O estudo é inovador porque
usa os sensores Modis, a bordo
do Terra e do Aqua, especialmente construídos para detectar focos de calor. Os outros satélites não serviam para a tarefa. "Era como tentar pesar um
elefante com uma balança de
banheiro",compara Giglio.
Além disso, o mapa montado
por ele e dois colegas é o primeiro a captar queimadas de
dia e de noite -hoje as detecções de fogo só usam imagens
noturnas, o que é um problema,
porque a maior parte do planeta, inclusive no arco do desmatamento, as queimadas acontecem durante o dia.
"[O estudo] parece ser um
grande passo adiante", disse à
Folha Greg Asner, especialista
em sensoriamento remoto da
Universidade Stanford.
Lenha na fogueira
O outro estudo, liderado por
Douglas Morton, da Universidade de Maryland em College
Park, mostrou que o que mais
queima na região do mundo
que mais queima é floresta:
60% dos focos de calor detectados em Mato Grosso no período 2000-2005 vêm de queimadas para desmatamento.
Morton, 29, que conduz pesquisas no Brasil há sete anos,
admite em português fluente
que seus dados são preliminares. Mas sabe que seu estudo
deve fazer barulho, porque até
agora achava-se que a maior
parte dos focos de calor detectados por satélite correspondesse a queima de pasto ou de
resíduos de colheita em áreas
previamente desmatadas.
"Isso muda completamente o
nosso entendimento sobre o
tema", disse Paulo Artaxo, especialista em química atmosférica da USP e um dos líderes do
LBA (Experimento de Grande
Escala da Biosfera/Atmosfera
na Amazônia), após assistir a
uma apresentação de Morton
no último dia 12, em Brasília.
"Nós achávamos que cerca de
70% dos focos de calor viessem
de queimadas agrícolas. Mas
era uma percepção, não um resultado", disse Artaxo.
Tanto que os cientistas fazem questão de distinguir desmatamento de queimadas. Até
agora, não era possível associar
os focos de calor à derrubada.
Duplo registro
Para tentar separar o que é
prática agrícola do que é derrubada, Morton recheou de matemática sofisticada um raciocínio simples: madeira demora
mais do que capim para queimar. Portanto, se um mesmo
campo é visto pelo satélite
queimando mais de uma vez
em um ano, o foco de calor associado dificilmente corresponde a uma queima de pasto.

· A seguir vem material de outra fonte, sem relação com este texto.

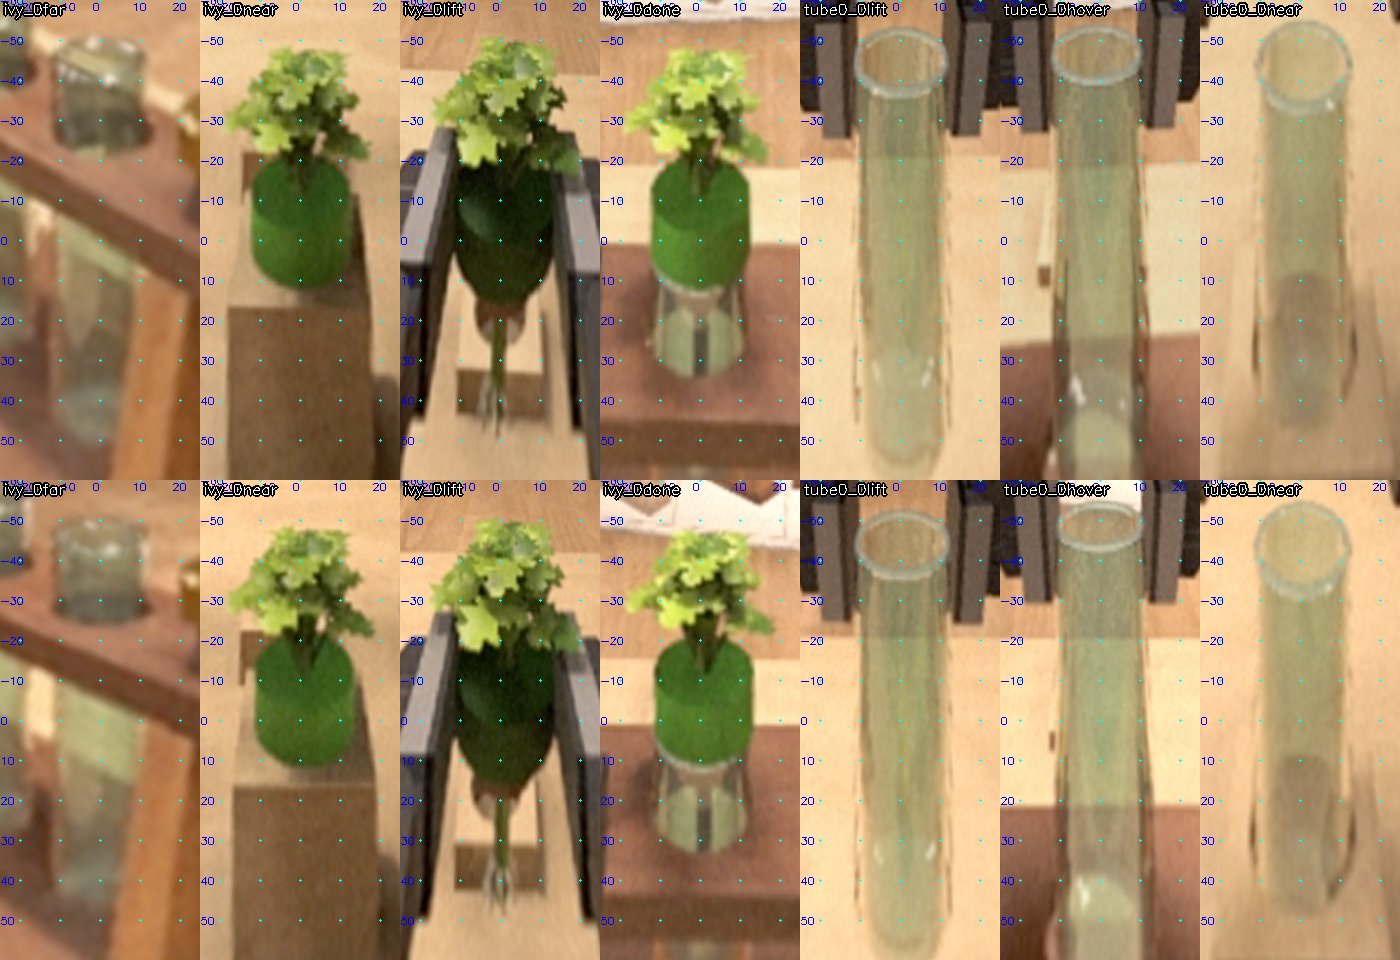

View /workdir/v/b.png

A madeira de uma mata recém-derrubada, em compensação,
passará meses ou anos queimando antes de a terra ser convertida para a agropecuária.
Os satélites Terra e Aqua
têm, no entanto, um viés: como
eles só passam duas vezes por
dia sobre uma mesma área, tendem a perder algumas queimadas de pasto, rápidas e feitas no
fim da tarde. Isso pode alterar
os resultados da análise -daí a
cautela de Morton. "Mas eu
ainda acho que o dado é conservador", diz o americano.